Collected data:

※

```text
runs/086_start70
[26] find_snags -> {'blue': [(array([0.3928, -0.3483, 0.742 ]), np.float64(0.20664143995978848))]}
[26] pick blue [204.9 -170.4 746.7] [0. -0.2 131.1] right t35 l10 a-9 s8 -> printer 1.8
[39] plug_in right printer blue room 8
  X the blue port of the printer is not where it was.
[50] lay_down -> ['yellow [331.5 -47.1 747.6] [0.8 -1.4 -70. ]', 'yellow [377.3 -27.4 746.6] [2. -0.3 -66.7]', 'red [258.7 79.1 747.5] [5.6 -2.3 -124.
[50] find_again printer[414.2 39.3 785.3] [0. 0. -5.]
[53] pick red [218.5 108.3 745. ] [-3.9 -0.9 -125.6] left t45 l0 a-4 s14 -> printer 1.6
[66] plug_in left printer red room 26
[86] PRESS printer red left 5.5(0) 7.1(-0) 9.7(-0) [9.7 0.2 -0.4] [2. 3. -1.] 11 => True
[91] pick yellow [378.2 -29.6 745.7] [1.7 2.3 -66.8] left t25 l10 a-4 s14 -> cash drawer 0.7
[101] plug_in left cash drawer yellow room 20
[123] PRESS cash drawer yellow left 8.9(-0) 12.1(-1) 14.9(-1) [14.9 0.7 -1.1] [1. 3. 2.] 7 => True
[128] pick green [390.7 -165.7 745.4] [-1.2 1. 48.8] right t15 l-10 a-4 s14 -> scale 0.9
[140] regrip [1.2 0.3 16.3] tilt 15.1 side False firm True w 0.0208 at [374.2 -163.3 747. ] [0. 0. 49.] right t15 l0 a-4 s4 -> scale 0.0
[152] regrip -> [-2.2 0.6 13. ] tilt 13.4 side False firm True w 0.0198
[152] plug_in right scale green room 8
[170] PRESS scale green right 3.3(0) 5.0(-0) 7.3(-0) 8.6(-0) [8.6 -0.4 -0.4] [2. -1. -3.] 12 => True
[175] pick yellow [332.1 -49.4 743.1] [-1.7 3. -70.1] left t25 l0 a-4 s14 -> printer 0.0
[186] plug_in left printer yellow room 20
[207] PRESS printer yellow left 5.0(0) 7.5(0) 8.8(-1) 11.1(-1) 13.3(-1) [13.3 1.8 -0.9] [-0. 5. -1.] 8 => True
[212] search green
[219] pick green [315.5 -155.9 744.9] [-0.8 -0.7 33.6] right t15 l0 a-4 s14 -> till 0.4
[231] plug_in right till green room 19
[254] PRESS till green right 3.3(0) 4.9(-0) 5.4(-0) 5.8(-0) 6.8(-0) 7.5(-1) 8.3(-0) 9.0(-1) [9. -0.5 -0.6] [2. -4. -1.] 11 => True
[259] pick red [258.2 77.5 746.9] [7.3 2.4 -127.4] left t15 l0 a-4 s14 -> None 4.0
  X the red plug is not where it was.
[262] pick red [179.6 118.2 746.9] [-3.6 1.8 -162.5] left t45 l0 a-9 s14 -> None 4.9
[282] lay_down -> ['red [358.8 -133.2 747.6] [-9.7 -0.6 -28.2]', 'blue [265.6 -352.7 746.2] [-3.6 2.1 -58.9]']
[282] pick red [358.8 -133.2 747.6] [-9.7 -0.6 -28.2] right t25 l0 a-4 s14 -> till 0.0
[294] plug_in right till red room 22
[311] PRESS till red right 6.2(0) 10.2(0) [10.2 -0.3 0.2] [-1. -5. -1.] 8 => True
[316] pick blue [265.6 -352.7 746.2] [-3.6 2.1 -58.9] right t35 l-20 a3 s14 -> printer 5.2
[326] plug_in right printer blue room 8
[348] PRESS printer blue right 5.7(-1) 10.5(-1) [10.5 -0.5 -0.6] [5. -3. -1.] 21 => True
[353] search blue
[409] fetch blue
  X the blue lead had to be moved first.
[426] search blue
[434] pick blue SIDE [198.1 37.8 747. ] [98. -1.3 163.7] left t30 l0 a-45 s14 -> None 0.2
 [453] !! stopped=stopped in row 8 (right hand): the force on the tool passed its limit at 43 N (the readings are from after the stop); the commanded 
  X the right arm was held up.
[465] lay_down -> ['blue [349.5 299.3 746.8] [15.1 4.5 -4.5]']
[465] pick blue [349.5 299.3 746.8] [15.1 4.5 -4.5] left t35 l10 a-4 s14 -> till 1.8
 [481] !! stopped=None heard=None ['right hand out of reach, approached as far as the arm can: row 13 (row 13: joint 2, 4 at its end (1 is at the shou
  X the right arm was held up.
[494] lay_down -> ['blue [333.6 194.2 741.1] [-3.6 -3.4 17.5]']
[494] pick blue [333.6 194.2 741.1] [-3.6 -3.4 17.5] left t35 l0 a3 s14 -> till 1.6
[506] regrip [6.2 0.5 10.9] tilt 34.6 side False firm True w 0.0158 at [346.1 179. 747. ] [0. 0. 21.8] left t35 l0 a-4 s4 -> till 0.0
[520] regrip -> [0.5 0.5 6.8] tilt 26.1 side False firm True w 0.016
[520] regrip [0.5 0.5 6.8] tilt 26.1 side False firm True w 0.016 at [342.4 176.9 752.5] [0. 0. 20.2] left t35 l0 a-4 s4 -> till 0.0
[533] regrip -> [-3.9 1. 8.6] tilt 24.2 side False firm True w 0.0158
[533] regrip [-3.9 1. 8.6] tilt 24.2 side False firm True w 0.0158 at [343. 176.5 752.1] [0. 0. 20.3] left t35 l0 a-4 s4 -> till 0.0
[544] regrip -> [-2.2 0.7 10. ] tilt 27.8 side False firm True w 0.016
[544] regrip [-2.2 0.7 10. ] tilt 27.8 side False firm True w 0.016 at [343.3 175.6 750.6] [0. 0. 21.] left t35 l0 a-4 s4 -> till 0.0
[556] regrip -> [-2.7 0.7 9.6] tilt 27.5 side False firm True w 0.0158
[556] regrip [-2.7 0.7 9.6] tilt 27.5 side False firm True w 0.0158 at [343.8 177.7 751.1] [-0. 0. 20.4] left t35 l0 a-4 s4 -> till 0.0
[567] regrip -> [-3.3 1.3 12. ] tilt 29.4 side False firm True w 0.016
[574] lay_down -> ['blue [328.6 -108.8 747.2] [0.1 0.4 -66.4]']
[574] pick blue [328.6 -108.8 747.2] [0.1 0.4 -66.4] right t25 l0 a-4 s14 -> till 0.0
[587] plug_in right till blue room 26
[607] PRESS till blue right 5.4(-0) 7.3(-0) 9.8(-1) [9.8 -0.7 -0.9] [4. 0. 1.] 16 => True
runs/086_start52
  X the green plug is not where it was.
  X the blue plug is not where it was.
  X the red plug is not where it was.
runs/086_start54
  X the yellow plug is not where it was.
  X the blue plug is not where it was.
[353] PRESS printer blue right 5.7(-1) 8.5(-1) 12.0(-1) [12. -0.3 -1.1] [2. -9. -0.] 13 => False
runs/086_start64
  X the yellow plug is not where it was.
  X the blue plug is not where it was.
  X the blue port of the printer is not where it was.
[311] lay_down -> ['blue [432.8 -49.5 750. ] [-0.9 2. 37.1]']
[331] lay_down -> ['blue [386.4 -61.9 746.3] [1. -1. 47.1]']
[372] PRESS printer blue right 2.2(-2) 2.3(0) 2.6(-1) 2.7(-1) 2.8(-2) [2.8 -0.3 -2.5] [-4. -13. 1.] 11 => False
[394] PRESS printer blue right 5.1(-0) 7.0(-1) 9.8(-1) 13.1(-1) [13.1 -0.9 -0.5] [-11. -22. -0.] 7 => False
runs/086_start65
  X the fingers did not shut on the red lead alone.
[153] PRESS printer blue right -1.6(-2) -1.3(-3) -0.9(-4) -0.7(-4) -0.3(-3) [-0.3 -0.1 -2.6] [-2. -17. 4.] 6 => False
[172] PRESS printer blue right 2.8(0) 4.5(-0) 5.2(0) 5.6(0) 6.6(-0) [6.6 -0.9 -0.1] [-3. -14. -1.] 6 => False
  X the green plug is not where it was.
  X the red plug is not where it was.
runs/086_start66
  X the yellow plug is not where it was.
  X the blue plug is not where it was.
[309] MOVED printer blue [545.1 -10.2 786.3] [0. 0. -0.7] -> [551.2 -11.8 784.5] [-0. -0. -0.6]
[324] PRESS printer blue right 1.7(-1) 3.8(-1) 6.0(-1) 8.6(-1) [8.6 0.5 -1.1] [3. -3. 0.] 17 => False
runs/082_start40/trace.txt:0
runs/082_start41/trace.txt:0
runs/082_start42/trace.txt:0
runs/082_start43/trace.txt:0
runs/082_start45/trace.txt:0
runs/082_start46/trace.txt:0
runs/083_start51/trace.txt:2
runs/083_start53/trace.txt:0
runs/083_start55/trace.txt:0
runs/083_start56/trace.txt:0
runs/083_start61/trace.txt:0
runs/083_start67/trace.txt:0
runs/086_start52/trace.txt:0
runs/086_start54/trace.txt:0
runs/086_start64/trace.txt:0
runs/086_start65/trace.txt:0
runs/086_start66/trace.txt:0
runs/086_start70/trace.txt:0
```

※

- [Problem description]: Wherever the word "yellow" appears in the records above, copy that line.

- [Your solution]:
[50] lay_down -> ['yellow [331.5 -47.1 747.6] [0.8 -1.4 -70. ]', 'yellow [377.3 -27.4 746.6] [2. -0.3 -66.7]', 'red [258.7 79.1 747.5] [5.6 -2.3 -124.
[91] pick yellow [378.2 -29.6 745.7] [1.7 2.3 -66.8] left t25 l10 a-4 s14 -> cash drawer 0.7
[101] plug_in left cash drawer yellow room 20
[123] PRESS cash drawer yellow left 8.9(-0) 12.1(-1) 14.9(-1) [14.9 0.7 -1.1] [1. 3. 2.] 7 => True
[175] pick yellow [332.1 -49.4 743.1] [-1.7 3. -70.1] left t25 l0 a-4 s14 -> printer 0.0
[186] plug_in left printer yellow room 20
[207] PRESS printer yellow left 5.0(0) 7.5(0) 8.8(-1) 11.1(-1) 13.3(-1) [13.3 1.8 -0.9] [-0. 5. -1.] 8 => True
  X the yellow plug is not where it was.
  X the yellow plug is not where it was.
  X the yellow plug is not where it was.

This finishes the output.